転職は3度目。慣れない化粧品業界のカルチャーに最初は戸惑ったが、大規模な倉庫統合をやりとげ、運送会社との価格交渉に貢献した。「男社会」の物流業界とベンチャーで鍛えた彼女のパワーの源とは。
丸山三千代●オルビス SCM推進部 課長。1968年東京都生まれ。専門学校卒業後、ヤマトシステム開発、法律事務所、ベンチャー企業に勤務後、2004年に入社。受注業務部を経て08年より物流チーム(現SCM推進部)。10年より現職。

「強い言葉」は封印。現場で慕われるあねご肌のリーダー

埼玉県加須(かぞ)市。周囲に田園風景が広がる「騎西(きさい)流通センター」は、延べ床面積1万2623坪の巨大倉庫だ。化粧品メーカーのオルビスがここに「東日本流通センター」を開設したのは6年前。当時、関東3カ所にあった流通拠点を、西宮(兵庫)と加須の2カ所に再編・統合した。丸山三千代さんは、その再編プロジェクトの主要メンバー。統合後も月に2度は訪れる。

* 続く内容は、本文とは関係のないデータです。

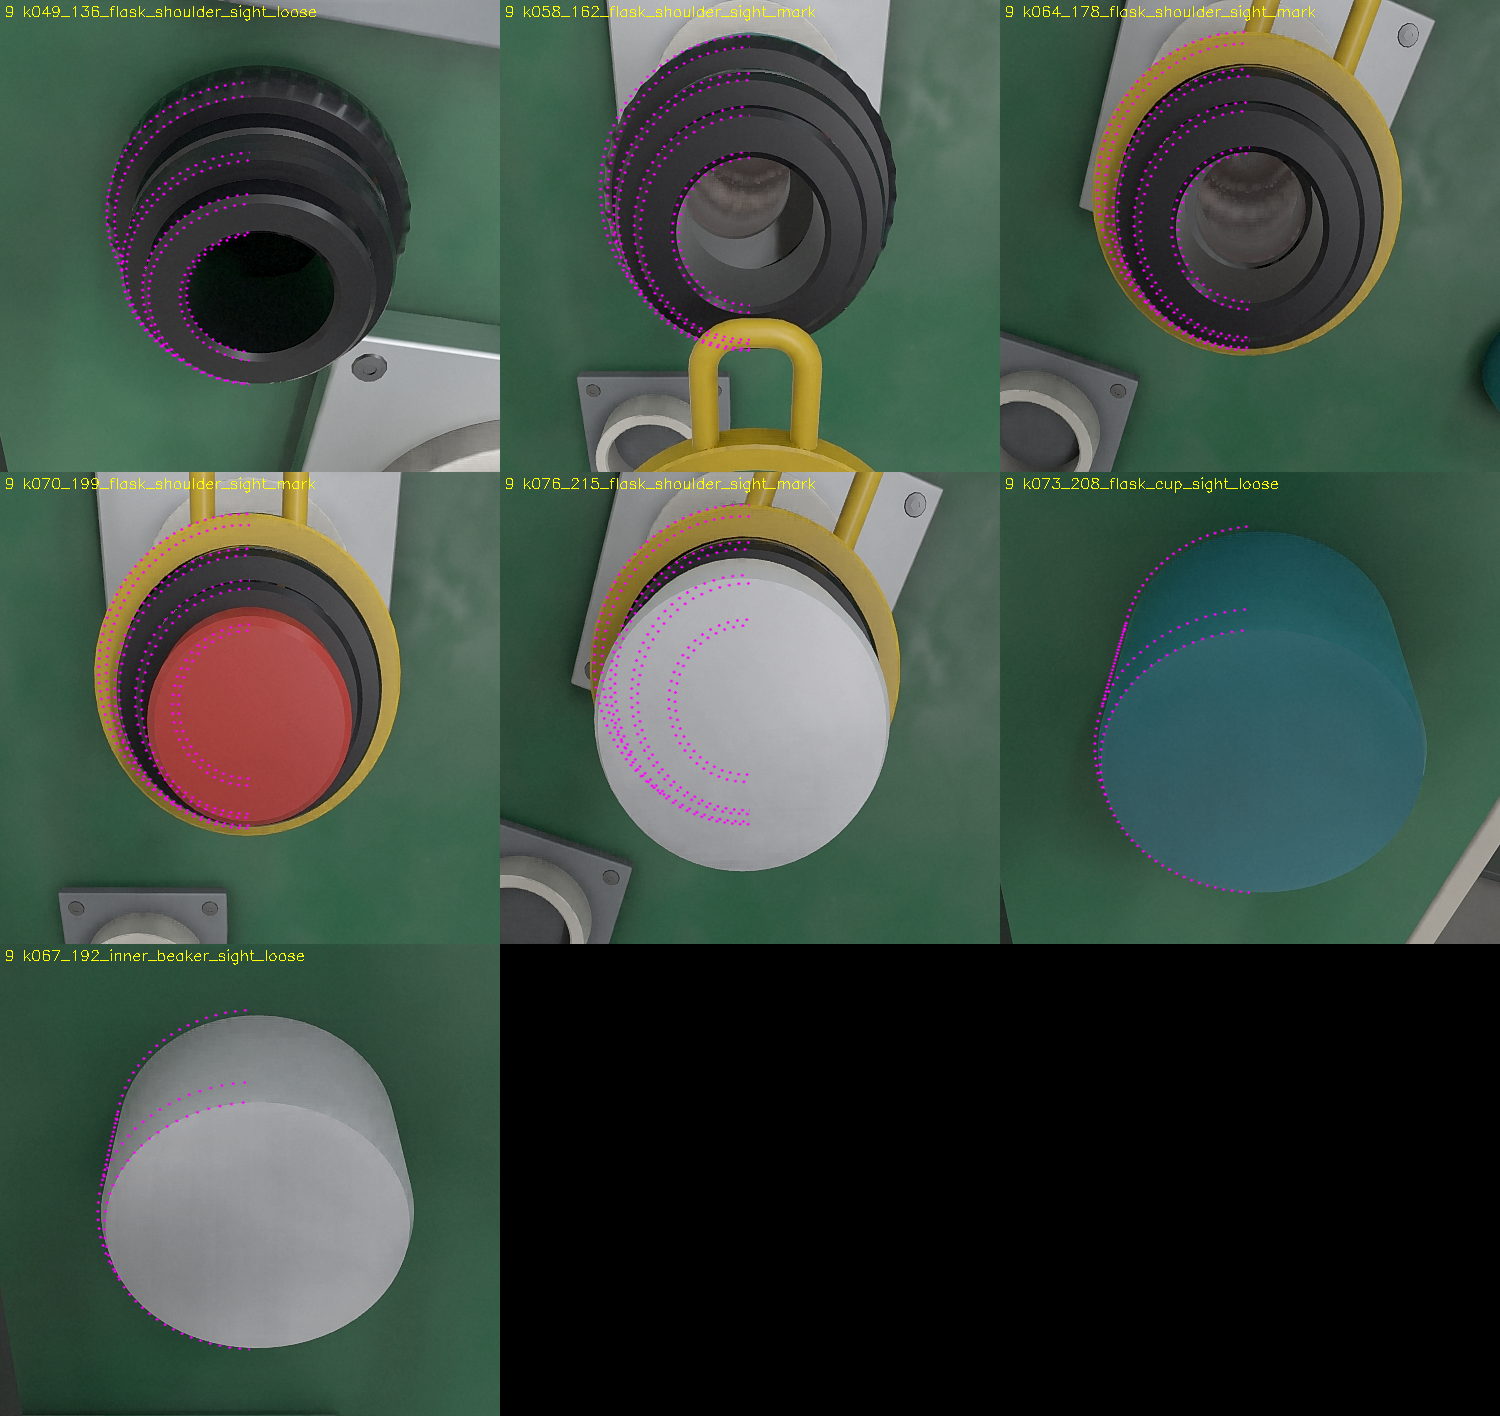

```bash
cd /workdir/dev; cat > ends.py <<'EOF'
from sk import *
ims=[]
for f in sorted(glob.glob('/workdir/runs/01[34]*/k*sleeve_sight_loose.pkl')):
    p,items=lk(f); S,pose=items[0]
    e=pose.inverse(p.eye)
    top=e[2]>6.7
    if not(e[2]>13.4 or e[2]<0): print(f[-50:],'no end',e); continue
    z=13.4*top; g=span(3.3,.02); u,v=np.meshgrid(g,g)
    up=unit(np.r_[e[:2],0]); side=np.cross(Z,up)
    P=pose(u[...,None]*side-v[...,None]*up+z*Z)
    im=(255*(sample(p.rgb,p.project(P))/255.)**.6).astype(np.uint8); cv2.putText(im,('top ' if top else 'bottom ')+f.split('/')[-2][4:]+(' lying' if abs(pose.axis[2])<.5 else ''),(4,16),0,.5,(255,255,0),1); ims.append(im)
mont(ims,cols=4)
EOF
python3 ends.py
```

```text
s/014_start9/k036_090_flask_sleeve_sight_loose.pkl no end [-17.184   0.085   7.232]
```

「ここに来たら、パートの方々となるべく多くコミュニケーションを取るようにしているんです」

LEDの照明がまぶしいほどに明るいフロアでは、この日もパートタイムの従業員が商品のピッキング作業を行っていた。

「本社のコールセンターでは、お客さまから箱詰めの仕方や緩衝材についてご要望をいただくことも多いんです。その声にすぐ対応するには、『同梱(どうこん)すると商品が傷つきやすくなる組み合わせは?』『この商品のセットには、緩衝材がいくつ必要?』といった課題を共有することが何よりも大事。意見を求めることは、現場で働く人のモチベーションになるし、いつも現場を見ているよ、というメッセージにもなると思うんです」

丸山さんは同社で働き始める前に、3つの職場を経験している。ヤマト運輸グループのシステム開発会社、法律事務所、そして知人の誘いでカードの決済事業を行うベンチャー企業に立ち上げから参加した。

「営業から人事、総務、経理といった管理部署の仕組み作りまで、何でも屋のように働きました。最初の会社では受け身だったので、働くことに対する意識が大きく変わりましたね。苦しかったけれど、ベンチャーのおかげで仕事や人に対する度胸がつきました」

流通センターで「あねご肌」と言われて親しまれる丸山さんの原点は、ここにあるのだろう。